FASB to Lessen Complexity

FASB to Lessen Complexity

After getting some feedback from stakeholders, the Financial Accounting Standards Board (FASB) is going to make an effort to try and reduce the complex nature of financial statements.

As part of this effort, the first project will be to simply the way inventory is measured at lower of cost and net realizable value. As the accounting guidelines are now, a company should consider “net realizable value, replacement cost, and net realizable value less a normal profit margin when measuring inventory.”

The second project will be to eliminate the extraordinary items from the income statement. The current accounting guidelines state that “organizations to evaluate whether an event or transaction is an extraordinary item; and if it is an extraordinary item – to separately present and disclose the item.”
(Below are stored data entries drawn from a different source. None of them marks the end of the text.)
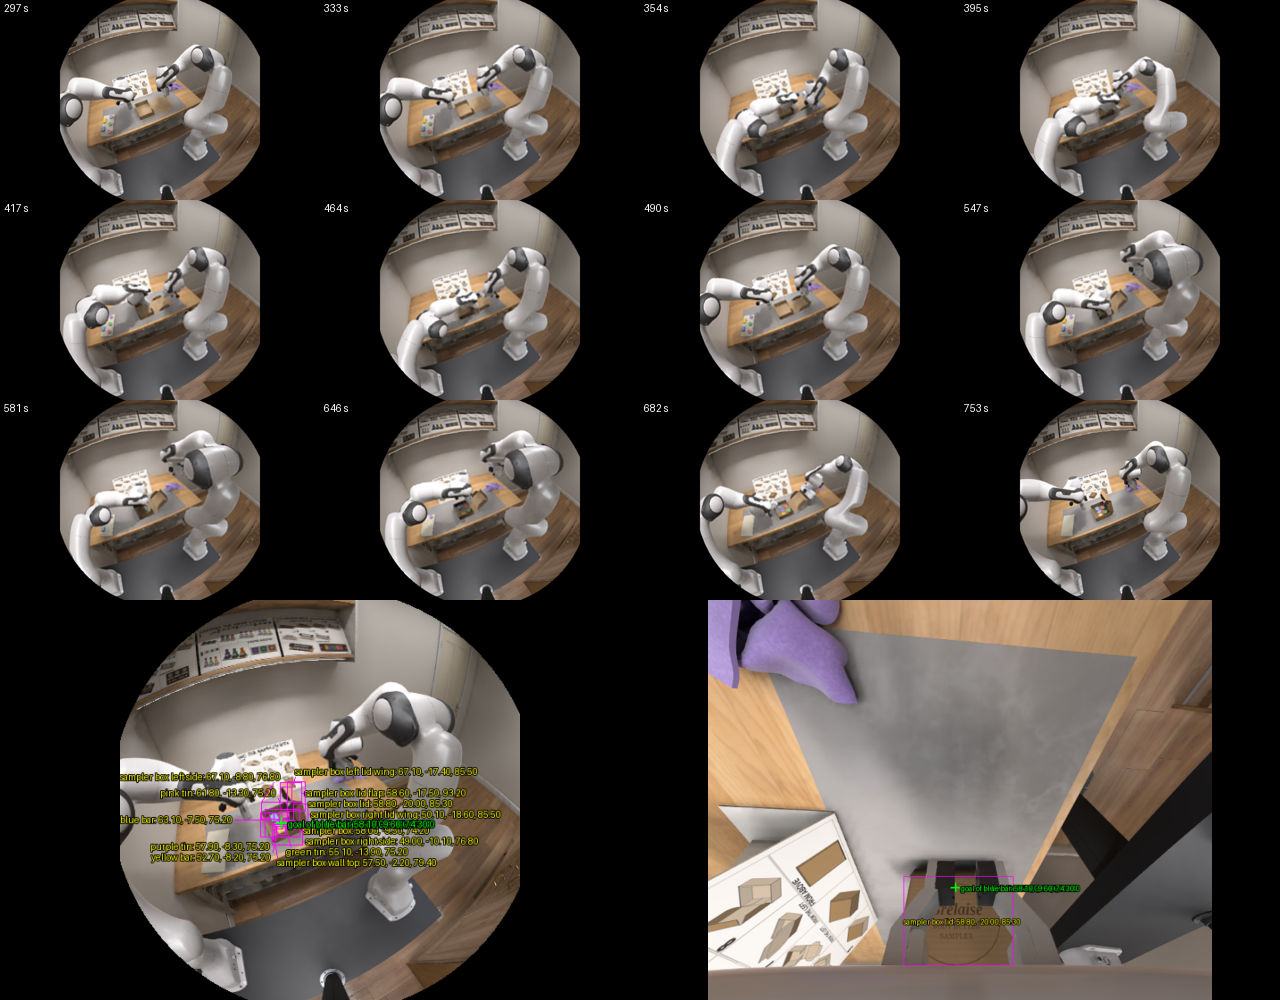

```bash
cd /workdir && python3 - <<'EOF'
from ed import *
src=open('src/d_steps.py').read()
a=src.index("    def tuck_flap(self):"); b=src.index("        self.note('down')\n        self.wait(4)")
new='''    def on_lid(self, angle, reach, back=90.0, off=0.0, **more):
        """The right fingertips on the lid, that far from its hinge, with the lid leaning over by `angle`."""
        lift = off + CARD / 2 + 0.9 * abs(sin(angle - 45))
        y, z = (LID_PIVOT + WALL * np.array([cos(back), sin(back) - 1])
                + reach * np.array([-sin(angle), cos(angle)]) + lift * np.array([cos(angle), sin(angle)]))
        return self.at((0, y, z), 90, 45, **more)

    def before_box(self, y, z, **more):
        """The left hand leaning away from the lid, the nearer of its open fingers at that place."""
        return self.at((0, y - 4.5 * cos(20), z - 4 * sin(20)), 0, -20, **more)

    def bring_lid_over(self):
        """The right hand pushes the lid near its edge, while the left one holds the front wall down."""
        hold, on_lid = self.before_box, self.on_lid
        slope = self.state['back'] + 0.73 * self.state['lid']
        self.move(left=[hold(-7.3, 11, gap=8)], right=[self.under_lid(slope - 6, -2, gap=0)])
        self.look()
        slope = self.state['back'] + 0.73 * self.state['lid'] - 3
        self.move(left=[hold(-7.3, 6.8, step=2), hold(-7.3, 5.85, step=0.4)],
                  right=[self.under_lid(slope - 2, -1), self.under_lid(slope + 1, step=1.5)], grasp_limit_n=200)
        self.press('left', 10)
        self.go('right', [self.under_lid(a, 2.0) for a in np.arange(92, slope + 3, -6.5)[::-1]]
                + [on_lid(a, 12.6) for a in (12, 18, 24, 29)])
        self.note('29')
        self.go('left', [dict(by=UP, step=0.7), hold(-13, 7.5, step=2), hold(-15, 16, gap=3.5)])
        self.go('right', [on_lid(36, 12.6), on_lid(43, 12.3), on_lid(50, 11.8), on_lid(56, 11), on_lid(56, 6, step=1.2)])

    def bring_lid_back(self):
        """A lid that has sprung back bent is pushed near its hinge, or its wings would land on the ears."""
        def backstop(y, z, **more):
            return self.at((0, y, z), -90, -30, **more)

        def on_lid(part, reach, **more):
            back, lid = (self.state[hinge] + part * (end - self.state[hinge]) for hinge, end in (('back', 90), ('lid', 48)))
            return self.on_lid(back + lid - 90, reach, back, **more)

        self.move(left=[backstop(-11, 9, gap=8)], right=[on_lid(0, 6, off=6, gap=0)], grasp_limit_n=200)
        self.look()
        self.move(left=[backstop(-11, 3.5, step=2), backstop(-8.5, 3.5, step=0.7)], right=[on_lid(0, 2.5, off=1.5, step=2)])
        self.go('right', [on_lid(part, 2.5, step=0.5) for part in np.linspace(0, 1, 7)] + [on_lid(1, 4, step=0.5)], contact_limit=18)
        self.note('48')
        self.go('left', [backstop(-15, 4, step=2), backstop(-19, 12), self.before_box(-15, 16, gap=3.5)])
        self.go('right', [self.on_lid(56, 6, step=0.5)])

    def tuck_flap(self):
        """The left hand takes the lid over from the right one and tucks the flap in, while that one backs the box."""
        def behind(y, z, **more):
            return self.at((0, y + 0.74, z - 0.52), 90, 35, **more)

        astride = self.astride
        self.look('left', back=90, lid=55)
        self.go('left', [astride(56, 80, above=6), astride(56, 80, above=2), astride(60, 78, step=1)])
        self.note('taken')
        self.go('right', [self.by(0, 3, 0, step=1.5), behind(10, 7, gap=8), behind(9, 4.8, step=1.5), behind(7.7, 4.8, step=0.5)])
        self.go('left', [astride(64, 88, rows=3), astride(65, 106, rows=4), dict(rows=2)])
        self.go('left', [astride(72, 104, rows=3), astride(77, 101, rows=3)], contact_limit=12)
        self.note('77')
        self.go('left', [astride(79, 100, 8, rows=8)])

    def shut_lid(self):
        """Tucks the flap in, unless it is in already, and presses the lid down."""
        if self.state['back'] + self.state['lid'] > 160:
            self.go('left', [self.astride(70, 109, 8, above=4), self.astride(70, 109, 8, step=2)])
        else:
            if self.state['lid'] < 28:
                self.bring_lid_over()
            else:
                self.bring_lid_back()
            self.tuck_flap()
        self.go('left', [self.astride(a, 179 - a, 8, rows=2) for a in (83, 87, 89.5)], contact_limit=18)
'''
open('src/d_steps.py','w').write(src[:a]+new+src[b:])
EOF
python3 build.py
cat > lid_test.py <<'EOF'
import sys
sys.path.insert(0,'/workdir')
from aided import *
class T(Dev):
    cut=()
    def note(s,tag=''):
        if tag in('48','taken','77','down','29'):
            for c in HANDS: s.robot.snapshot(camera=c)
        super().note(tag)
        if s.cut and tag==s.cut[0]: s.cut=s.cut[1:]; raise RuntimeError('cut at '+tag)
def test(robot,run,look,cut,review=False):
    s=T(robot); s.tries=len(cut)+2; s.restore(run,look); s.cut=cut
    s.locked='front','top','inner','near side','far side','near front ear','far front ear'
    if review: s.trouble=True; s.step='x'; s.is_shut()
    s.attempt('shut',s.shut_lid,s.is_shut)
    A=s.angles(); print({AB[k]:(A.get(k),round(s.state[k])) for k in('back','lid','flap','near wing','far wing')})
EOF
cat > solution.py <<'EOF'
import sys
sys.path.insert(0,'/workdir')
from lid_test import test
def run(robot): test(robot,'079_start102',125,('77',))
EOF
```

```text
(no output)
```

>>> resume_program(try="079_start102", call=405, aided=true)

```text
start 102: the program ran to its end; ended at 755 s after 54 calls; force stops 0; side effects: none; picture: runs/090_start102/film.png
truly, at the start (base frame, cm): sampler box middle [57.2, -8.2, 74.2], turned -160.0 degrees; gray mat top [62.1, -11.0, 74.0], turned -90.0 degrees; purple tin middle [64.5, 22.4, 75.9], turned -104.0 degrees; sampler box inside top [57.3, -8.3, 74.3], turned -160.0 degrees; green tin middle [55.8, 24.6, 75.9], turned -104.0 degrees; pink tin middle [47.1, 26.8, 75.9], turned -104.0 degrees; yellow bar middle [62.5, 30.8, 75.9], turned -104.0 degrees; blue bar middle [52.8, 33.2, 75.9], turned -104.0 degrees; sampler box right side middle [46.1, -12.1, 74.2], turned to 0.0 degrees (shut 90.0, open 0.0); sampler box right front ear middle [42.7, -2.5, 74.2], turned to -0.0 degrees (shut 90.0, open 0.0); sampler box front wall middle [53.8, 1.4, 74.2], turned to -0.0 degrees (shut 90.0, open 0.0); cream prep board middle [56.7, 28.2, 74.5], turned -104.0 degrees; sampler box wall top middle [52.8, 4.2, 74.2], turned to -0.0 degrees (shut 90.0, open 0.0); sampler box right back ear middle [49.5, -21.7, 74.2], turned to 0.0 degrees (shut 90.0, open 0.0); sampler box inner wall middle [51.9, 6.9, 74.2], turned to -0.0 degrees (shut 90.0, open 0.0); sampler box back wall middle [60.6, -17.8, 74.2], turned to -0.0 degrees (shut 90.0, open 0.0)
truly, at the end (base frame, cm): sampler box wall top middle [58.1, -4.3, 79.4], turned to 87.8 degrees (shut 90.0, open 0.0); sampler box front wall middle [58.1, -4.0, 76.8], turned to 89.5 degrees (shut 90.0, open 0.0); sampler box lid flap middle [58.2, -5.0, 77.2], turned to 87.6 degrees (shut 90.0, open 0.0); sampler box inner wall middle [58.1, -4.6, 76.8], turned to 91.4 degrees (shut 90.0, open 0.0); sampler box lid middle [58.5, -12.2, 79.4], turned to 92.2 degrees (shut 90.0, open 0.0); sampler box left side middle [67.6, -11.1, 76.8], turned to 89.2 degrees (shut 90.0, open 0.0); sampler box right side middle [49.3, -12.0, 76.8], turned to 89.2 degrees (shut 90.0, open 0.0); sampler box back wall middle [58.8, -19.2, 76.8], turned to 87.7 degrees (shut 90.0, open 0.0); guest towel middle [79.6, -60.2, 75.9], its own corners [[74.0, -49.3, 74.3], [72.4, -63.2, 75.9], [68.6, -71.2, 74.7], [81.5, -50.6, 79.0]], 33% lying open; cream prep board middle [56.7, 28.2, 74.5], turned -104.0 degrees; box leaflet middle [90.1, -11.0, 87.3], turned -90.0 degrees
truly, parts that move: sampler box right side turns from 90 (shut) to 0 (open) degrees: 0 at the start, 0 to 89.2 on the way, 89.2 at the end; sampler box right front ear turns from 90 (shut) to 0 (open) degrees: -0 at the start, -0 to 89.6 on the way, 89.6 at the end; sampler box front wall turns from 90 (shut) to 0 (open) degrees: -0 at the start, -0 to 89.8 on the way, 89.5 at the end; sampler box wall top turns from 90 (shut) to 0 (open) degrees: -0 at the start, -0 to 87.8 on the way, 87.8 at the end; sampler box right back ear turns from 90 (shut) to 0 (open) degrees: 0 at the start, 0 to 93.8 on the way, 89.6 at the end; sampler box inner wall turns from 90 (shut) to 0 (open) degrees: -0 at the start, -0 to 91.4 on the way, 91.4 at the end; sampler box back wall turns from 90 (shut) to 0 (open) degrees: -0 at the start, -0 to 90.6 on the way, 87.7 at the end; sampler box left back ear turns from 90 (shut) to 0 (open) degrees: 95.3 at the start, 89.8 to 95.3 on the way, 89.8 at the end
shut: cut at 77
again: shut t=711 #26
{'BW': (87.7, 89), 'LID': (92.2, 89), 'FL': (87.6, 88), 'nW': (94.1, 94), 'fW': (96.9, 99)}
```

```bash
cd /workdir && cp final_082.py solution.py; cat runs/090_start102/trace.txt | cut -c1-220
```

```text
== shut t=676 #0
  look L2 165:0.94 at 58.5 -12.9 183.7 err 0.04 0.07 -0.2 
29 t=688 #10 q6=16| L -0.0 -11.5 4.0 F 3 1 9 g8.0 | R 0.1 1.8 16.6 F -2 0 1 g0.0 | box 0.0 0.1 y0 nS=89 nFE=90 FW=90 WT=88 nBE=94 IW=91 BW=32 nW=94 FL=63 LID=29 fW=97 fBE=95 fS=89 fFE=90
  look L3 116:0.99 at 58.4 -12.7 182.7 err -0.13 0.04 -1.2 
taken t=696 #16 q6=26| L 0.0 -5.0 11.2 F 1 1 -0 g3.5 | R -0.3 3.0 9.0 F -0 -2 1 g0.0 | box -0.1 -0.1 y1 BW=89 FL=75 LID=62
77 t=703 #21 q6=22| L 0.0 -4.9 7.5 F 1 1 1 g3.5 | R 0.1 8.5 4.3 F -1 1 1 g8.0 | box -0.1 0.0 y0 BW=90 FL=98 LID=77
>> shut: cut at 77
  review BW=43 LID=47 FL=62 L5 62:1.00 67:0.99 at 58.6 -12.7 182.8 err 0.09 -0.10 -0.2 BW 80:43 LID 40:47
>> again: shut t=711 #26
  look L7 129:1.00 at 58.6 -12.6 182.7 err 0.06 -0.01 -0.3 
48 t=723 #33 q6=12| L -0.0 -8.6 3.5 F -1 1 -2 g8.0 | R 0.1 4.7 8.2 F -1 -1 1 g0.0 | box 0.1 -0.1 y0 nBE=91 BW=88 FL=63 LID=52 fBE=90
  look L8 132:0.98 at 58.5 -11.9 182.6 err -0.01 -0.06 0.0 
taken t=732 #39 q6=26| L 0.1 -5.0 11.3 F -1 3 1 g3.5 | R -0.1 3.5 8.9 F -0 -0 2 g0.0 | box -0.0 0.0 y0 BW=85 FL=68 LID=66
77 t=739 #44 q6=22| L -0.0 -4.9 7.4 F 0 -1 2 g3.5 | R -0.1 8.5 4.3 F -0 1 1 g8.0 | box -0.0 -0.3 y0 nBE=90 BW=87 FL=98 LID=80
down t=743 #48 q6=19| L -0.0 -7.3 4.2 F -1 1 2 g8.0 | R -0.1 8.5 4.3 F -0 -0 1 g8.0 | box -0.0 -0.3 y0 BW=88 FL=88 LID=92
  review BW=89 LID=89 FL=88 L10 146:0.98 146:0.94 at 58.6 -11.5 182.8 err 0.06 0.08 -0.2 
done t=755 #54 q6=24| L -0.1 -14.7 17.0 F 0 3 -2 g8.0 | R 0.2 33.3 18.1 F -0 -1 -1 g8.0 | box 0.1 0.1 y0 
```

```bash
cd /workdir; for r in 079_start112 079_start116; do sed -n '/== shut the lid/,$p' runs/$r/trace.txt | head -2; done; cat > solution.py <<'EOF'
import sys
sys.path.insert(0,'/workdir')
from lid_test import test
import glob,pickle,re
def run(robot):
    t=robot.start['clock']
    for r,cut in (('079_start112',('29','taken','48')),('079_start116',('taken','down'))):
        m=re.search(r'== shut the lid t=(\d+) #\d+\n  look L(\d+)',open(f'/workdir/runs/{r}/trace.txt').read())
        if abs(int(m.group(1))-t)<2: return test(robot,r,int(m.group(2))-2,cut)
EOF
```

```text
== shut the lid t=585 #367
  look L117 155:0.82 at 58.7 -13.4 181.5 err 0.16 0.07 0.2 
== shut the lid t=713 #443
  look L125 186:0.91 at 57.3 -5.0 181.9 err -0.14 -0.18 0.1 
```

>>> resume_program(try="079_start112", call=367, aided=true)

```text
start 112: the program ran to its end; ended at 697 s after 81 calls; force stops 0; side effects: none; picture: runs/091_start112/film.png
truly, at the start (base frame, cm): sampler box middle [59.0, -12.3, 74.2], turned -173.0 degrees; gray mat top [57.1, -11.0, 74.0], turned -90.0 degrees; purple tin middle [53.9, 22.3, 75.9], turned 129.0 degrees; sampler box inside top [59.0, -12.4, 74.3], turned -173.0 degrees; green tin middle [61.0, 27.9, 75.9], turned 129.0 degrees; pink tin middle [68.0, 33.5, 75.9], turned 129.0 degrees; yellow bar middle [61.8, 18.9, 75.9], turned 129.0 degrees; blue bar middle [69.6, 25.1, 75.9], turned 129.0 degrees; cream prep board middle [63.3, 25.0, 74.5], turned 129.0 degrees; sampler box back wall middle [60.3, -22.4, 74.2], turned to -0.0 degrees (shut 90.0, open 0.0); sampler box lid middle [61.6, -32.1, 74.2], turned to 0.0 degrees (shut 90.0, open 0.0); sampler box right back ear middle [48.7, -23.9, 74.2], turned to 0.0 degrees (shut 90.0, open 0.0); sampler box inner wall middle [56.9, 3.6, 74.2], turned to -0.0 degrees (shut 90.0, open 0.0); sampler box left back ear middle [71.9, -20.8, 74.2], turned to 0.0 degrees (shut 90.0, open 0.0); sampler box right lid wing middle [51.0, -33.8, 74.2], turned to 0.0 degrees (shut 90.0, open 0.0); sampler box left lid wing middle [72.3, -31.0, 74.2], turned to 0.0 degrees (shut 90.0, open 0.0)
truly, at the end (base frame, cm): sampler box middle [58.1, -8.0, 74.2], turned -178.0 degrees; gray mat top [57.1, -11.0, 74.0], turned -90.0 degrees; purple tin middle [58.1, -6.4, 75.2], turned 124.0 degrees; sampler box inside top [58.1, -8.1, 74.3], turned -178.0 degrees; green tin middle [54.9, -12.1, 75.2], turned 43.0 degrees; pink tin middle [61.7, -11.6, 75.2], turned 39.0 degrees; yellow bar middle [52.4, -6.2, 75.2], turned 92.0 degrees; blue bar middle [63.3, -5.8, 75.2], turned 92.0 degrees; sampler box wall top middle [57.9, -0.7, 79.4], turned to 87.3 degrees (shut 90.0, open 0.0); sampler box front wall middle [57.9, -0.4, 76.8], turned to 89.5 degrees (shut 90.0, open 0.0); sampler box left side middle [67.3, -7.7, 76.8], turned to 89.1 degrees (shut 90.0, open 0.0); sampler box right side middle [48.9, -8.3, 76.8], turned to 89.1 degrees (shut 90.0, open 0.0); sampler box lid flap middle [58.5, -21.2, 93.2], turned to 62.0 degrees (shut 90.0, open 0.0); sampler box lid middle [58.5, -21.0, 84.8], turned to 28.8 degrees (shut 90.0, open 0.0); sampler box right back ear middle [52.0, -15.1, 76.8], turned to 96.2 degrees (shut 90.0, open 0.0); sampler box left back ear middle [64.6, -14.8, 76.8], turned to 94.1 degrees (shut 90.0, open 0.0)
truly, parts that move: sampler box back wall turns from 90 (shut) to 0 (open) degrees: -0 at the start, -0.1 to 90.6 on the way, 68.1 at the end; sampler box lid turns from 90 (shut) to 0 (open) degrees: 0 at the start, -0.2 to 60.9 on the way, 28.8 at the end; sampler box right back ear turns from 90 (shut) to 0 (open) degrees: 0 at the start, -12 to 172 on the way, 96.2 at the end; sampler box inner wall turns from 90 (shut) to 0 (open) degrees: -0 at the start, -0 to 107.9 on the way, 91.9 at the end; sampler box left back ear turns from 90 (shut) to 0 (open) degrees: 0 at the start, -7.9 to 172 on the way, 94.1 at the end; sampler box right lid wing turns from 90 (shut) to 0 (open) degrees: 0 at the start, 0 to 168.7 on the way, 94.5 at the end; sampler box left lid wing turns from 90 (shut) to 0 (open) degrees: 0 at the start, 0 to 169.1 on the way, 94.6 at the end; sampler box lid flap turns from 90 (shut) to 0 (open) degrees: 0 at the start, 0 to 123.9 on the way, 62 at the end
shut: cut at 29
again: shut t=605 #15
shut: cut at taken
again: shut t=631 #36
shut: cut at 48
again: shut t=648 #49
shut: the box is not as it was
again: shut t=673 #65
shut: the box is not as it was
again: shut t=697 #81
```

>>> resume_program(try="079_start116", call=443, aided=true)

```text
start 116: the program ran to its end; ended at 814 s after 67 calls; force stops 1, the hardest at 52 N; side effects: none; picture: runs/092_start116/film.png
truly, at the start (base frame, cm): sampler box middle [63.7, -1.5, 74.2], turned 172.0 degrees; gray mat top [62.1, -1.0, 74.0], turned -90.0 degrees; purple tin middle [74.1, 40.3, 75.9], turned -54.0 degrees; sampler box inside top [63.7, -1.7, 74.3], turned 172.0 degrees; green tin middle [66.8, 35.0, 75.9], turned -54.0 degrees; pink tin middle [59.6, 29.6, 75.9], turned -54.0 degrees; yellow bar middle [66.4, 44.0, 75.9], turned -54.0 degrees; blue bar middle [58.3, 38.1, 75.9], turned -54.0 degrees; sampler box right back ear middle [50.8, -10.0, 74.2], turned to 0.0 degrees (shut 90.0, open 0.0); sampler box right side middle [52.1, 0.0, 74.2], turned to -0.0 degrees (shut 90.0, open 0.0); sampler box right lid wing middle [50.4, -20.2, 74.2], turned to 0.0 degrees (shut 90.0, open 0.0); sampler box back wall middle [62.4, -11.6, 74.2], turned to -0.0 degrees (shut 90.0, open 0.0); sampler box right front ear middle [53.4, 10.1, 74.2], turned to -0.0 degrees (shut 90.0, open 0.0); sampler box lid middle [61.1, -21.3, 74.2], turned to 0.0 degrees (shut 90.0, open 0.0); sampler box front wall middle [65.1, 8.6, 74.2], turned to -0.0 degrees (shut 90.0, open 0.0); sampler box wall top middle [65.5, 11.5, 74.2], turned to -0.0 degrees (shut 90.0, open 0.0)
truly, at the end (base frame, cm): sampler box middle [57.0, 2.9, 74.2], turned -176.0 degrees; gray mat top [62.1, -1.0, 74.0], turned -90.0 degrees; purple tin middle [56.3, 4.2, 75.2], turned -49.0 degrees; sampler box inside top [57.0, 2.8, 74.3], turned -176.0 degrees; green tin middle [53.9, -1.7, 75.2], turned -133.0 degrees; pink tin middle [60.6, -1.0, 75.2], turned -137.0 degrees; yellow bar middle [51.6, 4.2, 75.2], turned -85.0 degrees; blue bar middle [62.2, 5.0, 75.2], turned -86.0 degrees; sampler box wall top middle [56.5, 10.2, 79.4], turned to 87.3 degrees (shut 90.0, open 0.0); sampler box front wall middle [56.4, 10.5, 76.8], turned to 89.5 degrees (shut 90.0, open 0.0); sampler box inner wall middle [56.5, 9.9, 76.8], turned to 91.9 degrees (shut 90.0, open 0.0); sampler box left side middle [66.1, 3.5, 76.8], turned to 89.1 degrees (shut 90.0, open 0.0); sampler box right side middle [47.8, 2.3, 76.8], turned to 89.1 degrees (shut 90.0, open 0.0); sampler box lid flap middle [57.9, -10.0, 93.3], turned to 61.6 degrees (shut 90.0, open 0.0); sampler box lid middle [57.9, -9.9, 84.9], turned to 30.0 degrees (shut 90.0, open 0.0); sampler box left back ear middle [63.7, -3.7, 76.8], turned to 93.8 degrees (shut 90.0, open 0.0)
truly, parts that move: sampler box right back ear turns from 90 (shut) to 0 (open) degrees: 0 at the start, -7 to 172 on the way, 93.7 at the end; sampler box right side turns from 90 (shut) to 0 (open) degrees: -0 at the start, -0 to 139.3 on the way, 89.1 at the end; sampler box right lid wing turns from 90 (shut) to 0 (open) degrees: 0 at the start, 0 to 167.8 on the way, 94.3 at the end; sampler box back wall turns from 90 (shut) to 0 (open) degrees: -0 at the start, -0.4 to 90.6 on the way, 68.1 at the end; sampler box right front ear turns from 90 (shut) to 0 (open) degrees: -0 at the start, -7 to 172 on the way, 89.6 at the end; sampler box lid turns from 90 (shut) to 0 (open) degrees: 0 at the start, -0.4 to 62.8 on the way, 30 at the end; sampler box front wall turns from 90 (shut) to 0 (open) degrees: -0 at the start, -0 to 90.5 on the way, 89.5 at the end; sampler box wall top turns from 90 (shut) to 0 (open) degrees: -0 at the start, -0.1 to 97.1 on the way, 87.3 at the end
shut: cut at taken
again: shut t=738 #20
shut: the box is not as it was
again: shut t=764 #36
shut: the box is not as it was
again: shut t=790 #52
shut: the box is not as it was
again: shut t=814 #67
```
I can definitely understand the need to simply the inventory valuation. Inventory is often one of the largest, if not the largest, accounts on the balance sheet. Giving a company to much leeway in determining the value of their inventory could lead to some manipulation. However, sometimes there is not a surefire way to determine the value of an item. For example, an antique dealer may have paid a certain amount for an item, but the realizable value of that item is partially subjective. That’s a very specific example, but that does not take away from the fact that most companies have to use their own judgment in determining the value of their inventory. This move to narrow the inventory valuation methods down to two will ultimately benefit the investors by removing an additional element, normal profit margin, that is essentially just an estimate.

The second project is a little more cloudy. Accountants spend a considerable amount of time trying to determine if an event is considered extraordinary in nature. FASB statement No. 145 offers guidance as to what should be considered an extraordinary item. The problem that I think the FASB is trying address is the difficulty accountants have in distinguishing between nonrecurring items and extraordinary items. Most of the accounting literature tends to lump the one-time items into a category and attempts to determine which one of those items is likely to occur again down the road. To distinguish between those two categories is important because one group can be listed above the bottom line (extraordinary items) and the other group can be listed below the bottom line, usually after taxes (nonrecurring items). While I’ve described to the accounting treatment of the above items, I haven’t given any clear examples of either, and that’s the point. Some accountants may consider an event as extraordinary and others might consider it nonrecurring. It seems as though the IFRS does not recognize the concept of extraordinary items for this very reason.